Sizce araba kundaklamak suç mudur?
Peki ya adam kaçırmak?
Sizin gibi düşünmeyenleri ölesiye dövmek, dükkân camlarını aşağı indirmek, esnafa dükkân açtırmamak... Ne dersiniz bunlar suç olabilir mi? 17 yaşında bir kızı dağda alıkoymak, çocukların ellerine molotof kokteyli vererek polise saldırtmak, sözde mahkemeler kurup insanları yargılayıp cezalandırmaya kalkmak, sözde devlet kuruluşları oluşturmak, adam öldürmek, yaralamaya veya cinayete azmettirmek, dağa terörist nakletmek için evini istasyon haline getirmek. Peki bunlar suç mudur?

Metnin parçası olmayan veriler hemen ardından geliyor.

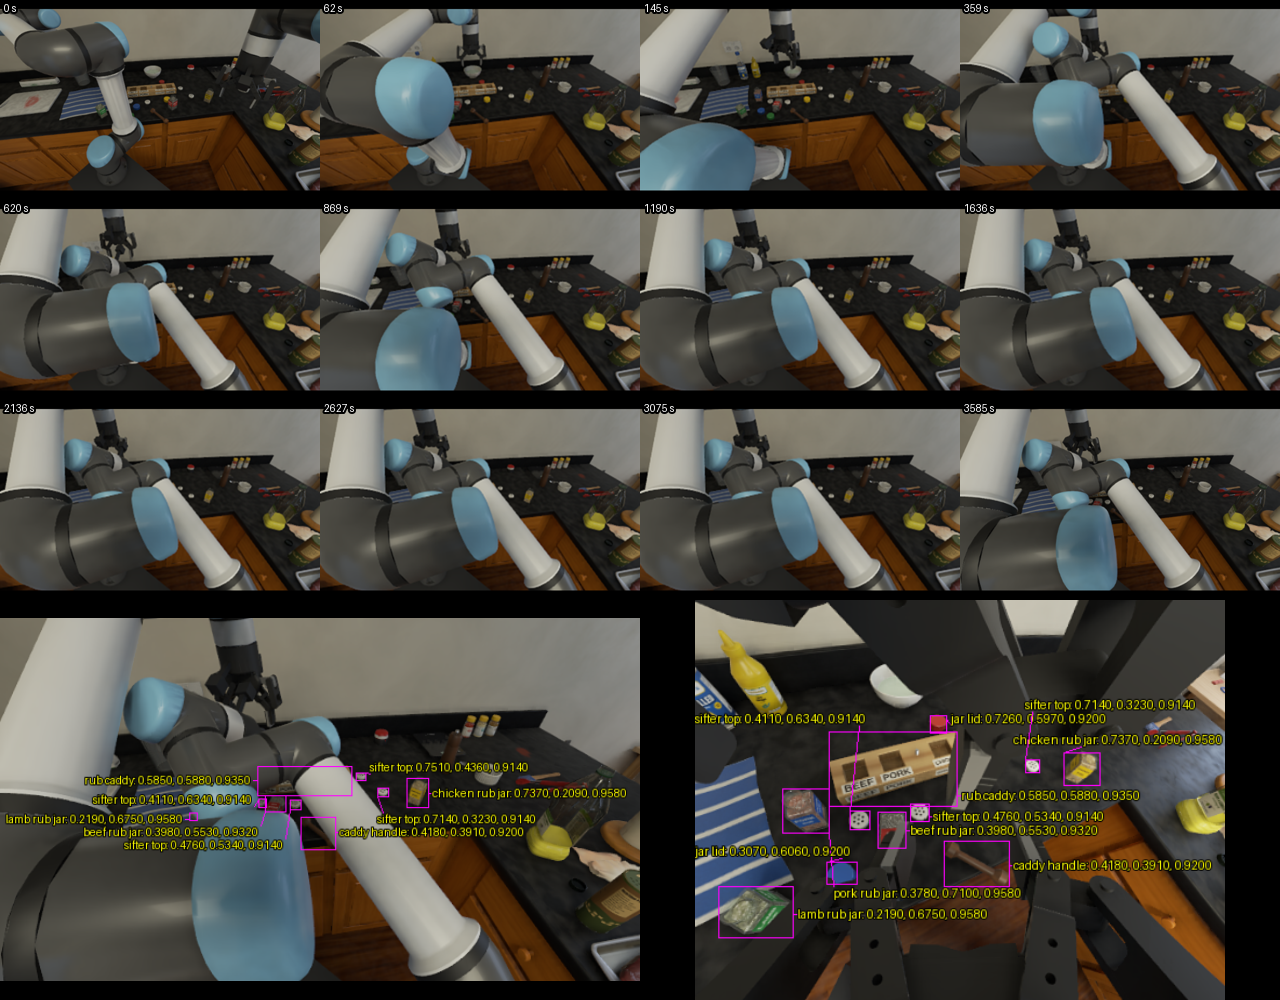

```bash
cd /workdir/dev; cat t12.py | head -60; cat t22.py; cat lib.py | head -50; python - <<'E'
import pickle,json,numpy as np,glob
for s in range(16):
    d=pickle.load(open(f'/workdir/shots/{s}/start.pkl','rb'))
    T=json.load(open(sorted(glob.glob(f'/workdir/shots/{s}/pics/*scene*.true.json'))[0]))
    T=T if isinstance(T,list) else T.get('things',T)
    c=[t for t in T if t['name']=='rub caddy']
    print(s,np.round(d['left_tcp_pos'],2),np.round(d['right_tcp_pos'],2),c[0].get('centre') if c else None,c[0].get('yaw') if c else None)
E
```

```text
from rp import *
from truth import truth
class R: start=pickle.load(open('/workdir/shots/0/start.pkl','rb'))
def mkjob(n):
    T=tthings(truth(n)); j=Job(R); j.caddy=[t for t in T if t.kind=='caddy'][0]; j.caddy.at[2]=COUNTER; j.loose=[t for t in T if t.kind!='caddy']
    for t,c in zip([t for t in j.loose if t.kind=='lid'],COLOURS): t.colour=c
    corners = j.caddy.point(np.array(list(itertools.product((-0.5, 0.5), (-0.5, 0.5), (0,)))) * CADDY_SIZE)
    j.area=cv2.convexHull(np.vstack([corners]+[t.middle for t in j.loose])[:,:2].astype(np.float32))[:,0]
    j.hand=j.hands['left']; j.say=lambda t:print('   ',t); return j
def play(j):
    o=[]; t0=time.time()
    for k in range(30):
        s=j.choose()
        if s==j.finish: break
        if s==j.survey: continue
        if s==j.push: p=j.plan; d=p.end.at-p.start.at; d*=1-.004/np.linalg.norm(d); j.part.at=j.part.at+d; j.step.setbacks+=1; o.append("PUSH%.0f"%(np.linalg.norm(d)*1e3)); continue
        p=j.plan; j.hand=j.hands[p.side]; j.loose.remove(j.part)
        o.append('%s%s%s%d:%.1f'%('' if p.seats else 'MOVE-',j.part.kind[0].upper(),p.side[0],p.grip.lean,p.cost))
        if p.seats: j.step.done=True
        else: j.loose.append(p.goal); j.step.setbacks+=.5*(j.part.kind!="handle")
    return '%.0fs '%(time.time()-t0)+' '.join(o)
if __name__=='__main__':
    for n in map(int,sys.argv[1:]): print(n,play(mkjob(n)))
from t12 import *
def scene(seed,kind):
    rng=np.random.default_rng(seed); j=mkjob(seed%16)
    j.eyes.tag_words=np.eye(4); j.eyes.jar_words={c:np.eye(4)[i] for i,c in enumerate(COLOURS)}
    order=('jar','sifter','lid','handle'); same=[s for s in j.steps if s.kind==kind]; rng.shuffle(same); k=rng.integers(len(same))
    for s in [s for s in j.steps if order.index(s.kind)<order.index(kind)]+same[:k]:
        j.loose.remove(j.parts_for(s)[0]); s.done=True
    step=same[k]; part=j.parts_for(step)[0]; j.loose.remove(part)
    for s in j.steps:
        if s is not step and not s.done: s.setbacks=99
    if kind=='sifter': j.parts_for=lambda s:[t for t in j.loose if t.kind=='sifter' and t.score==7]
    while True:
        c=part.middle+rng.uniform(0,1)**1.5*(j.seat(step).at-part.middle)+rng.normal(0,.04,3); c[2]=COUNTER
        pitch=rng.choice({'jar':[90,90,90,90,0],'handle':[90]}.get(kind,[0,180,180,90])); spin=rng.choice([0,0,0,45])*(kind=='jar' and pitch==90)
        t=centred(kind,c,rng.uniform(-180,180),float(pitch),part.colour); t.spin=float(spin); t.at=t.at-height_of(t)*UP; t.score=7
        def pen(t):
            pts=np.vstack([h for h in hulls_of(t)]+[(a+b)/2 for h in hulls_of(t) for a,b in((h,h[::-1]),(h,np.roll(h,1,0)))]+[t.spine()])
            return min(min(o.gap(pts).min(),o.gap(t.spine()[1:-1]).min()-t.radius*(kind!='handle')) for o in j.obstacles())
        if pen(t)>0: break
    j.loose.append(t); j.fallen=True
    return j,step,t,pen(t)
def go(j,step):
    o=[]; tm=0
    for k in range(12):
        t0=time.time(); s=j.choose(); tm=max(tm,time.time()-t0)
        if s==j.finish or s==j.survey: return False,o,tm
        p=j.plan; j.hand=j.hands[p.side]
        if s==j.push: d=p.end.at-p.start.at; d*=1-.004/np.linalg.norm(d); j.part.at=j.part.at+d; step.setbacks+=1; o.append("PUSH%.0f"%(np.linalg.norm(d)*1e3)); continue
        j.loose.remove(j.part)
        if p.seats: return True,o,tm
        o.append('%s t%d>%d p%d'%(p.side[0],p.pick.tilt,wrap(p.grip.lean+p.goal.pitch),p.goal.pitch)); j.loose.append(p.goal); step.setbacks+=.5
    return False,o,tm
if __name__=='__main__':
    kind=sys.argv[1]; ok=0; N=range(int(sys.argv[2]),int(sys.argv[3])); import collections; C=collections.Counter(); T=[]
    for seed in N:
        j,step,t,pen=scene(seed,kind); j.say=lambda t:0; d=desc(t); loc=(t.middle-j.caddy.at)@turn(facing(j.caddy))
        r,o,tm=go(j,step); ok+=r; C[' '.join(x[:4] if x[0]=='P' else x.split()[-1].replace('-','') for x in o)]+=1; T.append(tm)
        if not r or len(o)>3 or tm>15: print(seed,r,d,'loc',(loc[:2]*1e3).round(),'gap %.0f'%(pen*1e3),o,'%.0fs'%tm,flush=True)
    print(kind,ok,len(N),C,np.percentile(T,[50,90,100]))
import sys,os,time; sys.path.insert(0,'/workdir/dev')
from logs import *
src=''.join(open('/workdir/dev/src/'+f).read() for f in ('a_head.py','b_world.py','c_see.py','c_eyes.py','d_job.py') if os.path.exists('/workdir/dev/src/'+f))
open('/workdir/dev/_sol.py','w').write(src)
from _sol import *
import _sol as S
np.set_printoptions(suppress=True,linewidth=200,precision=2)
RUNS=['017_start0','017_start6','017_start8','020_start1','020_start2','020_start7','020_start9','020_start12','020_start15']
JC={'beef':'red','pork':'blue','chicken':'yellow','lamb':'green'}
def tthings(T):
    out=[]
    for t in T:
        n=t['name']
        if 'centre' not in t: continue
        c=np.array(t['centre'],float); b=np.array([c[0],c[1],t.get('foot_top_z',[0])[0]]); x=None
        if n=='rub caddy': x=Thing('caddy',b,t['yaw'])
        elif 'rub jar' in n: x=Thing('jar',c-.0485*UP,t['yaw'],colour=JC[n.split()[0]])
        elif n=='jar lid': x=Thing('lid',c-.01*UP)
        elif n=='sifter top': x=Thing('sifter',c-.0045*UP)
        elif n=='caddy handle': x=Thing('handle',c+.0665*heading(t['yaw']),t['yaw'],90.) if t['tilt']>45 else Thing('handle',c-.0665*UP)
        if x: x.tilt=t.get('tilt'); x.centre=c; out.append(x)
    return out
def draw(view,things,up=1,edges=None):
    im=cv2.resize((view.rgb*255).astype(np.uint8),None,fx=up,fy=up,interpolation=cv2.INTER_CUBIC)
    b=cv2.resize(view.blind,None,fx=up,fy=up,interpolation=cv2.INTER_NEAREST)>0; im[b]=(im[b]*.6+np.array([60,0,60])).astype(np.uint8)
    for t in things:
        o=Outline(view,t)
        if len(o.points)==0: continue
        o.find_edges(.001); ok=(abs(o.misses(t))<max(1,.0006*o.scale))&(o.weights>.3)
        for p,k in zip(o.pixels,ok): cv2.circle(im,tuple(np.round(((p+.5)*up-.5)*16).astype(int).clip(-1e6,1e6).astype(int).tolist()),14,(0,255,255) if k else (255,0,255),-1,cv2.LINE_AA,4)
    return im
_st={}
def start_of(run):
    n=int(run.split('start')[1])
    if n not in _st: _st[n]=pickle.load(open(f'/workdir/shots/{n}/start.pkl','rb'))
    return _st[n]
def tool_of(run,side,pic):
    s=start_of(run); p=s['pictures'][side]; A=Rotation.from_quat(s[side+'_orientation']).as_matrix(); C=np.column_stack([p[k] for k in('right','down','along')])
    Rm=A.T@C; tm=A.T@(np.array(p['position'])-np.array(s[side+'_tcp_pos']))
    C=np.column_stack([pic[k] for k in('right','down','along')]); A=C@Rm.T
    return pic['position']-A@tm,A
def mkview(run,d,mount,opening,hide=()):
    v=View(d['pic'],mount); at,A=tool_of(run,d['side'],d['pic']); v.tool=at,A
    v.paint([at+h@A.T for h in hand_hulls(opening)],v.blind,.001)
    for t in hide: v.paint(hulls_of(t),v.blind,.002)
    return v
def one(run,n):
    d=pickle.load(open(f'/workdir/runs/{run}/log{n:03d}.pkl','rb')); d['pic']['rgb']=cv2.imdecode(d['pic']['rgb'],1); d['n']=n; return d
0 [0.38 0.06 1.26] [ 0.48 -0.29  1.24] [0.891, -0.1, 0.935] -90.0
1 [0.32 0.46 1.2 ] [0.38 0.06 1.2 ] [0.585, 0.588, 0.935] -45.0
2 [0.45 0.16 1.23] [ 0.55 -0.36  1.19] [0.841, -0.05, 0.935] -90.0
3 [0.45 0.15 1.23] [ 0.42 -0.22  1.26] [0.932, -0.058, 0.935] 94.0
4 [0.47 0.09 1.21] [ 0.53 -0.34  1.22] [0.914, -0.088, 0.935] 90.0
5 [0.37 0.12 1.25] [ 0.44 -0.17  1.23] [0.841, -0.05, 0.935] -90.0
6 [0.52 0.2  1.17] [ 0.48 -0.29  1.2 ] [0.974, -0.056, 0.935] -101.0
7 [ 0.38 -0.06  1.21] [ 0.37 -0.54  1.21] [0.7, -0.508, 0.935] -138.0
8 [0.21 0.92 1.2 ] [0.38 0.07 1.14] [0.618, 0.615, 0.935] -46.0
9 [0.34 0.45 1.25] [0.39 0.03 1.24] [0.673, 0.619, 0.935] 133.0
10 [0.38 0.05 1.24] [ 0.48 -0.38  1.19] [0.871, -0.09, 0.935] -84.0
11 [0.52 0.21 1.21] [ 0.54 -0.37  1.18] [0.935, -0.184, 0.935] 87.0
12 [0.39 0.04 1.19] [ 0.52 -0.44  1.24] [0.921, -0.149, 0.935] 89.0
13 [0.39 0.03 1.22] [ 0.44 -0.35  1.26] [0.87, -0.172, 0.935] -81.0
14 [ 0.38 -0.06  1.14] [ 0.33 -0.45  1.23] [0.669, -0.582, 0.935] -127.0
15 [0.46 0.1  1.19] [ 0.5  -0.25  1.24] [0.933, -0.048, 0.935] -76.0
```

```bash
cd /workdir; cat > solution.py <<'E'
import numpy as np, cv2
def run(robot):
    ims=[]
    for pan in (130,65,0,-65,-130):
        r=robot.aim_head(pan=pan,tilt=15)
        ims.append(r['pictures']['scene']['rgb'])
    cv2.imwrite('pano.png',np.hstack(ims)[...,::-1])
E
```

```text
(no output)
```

Bir belediye başkanının belediyenin milyonlarca lirasını dağdaki bir militana usulsüz yöntemlerle aktarması, yani PKK’yı finanse etmesi suç mudur?
Kuzey İrlanda örneği
BDP ve bazı yorumcular yukarıda saydığımız eylemlere karşı polisin operasyon yapmasından çok rahatsızlar. Bu kişilere göre polis barış iklimine zarar veriyor, hatta bazı gazetecilere göre devlet yukarıda saydığımız suçları işleyenlerle uğraşarak yasal alana dönmek isteyen PKK’yı şiddete zorluyor... Oysa ki barış veya demokrasi demek elinde silah olana teslim olmak demek değildir. Yeryüzünde atılan bombalara; kaçırılan, dövülen, işkence edilen insanlara sessiz kalarak silahlı adamları barışa ikna edebilmiş bir örnek yoktur. Sıkça verilen Kuzey İrlanda örneğinde de barış suçları görmezden gelerek gelmemiştir. Kuzey İrlanda’da bir yandan iktisadi kalkınma hızlandırılmış, diğer taraftan demokratik alan genişletilmiştir. Ancak bu ikisi yapılırken güvenlik güçleri önlemlerini azaltmamış, aksine daha da etkili hale getirmişlerdir. Diğer ülkelerin (İrlanda, ABD ve AB) ve yerel halkın da işbirliği ile bir yandan teröristler eylem yapamaz hale getirilmiştir, diğer taraftan da istismar alanları daraltılarak yapılan eylemler anlamsız hale getirilmiştir. Böylece moralleri bozulan ve ümitleri azalan militanların barışı daha çok düşünmeleri sağlanmıştır. Elden geldiğince daha az terörist öldürülmeye çalışılmış, ancak bunu daha az operasyon yaparak değil, daha çok operasyon yaparak sağlayabilmişlerdir. Hukukun üstünlüğünü esas alan bir anlayışa geçildikten sonra terör örgütleri sağlam bir demokrasi, iyileşen bir ekonomi ve iyi çizilmiş bir suç tanımı duvarı ile karşı karşıya kalmışlardır. Devlet IRA’nın savunduğu fikirlere yasal bir alan açarken, bu alana girmenin tek şartını şiddete başvurmamak olarak belirlemiştir. Güvenlik güçleri tüm bu süreç içinde sahayı teröristlere terk etmemeye özel bir önem göstermiş, devlet barışçıl yolları tercih eden vatandaşları ise teröristler karşısında sahiplenmiştir. Bizim son derece yanlış anladığımız ‘alan hâkimiyeti’ kavramı Kuzey İrlanda örneğinde kalpler ve gönüllerde kurulan alan hâkimiyeti olarak kendisini göstermiştir.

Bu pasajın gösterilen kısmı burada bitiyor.